During formation of the transcription-competent open complex (RPo) by bacterial RNA polymerases (RNAPs), transient intermediates pile up before overcoming a rate-limiting step. Structural descriptions of these interconversions in real time are unavailable. To address this gap, here we use time-resolved cryogenic electron microscopy (cryo-EM) to capture four intermediates populated 120 ms or 500 ms after mixing Escherichia coli σ⁷⁰–RNAP and the λP_R promoter. Cryo-EM snapshots revealed that the upstream edge of the transcription bubble unpairs rapidly, followed by stepwise insertion of two conserved nontemplate strand (nt-strand) bases into RNAP pockets.

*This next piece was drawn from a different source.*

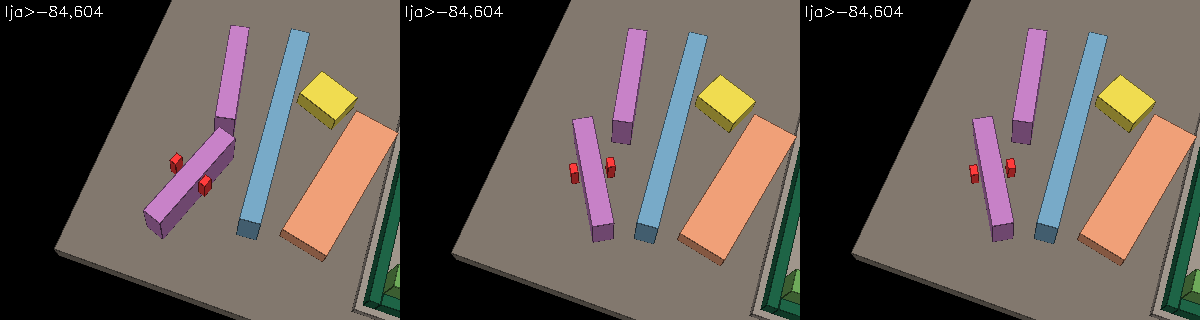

As the nt-strand ‘read-out’ extends, the RNAP clamp closes, expelling an inhibitory σ⁷⁰ domain from the active-site cleft. The template strand is fully unpaired by 120 ms but remains dynamic, indicating that yet unknown conformational changes complete RPo formation in subsequent steps. Given that these events likely describe DNA opening at many bacterial promoters, this study provides insights into how DNA sequence regulates steps of RPo formation.

在细菌 RNA 聚合酶 （RNAP） 形成具有转录能力的开放复合物 （RPo） 的过程中，瞬时中间体在克服限速步骤之前堆积起来。这些相互转换的实时结构描述不可用。为了解决这一差距，我们在这里使用时间分辨低温电子显微镜 （cryo-EM） 在将大肠杆菌^{σ 70-RNAP} 和 λP_R 启动子混合后 120 ms 或 500 ms 捕获四个填充的中间体。冷冻电镜快照显示，转录气泡的上游边缘迅速解开配对，然后将两个保守的非模板链（nt 链）碱基逐步插入 RNAP 口袋中。随着 nt 链“读出”的延伸，RNAP 夹闭合，从活性位点裂隙中排出抑制性 σ⁷⁰ 结构域。模板链在 120 ms 内完全不成对，但仍然是动态的，表明未知的构象变化在后续步骤中完成了 RPo 形成。鉴于这些事件可能描述了许多细菌启动子处的 DNA 开放，本研究提供了对 DNA 序列如何调节 RPo 形成步骤的见解。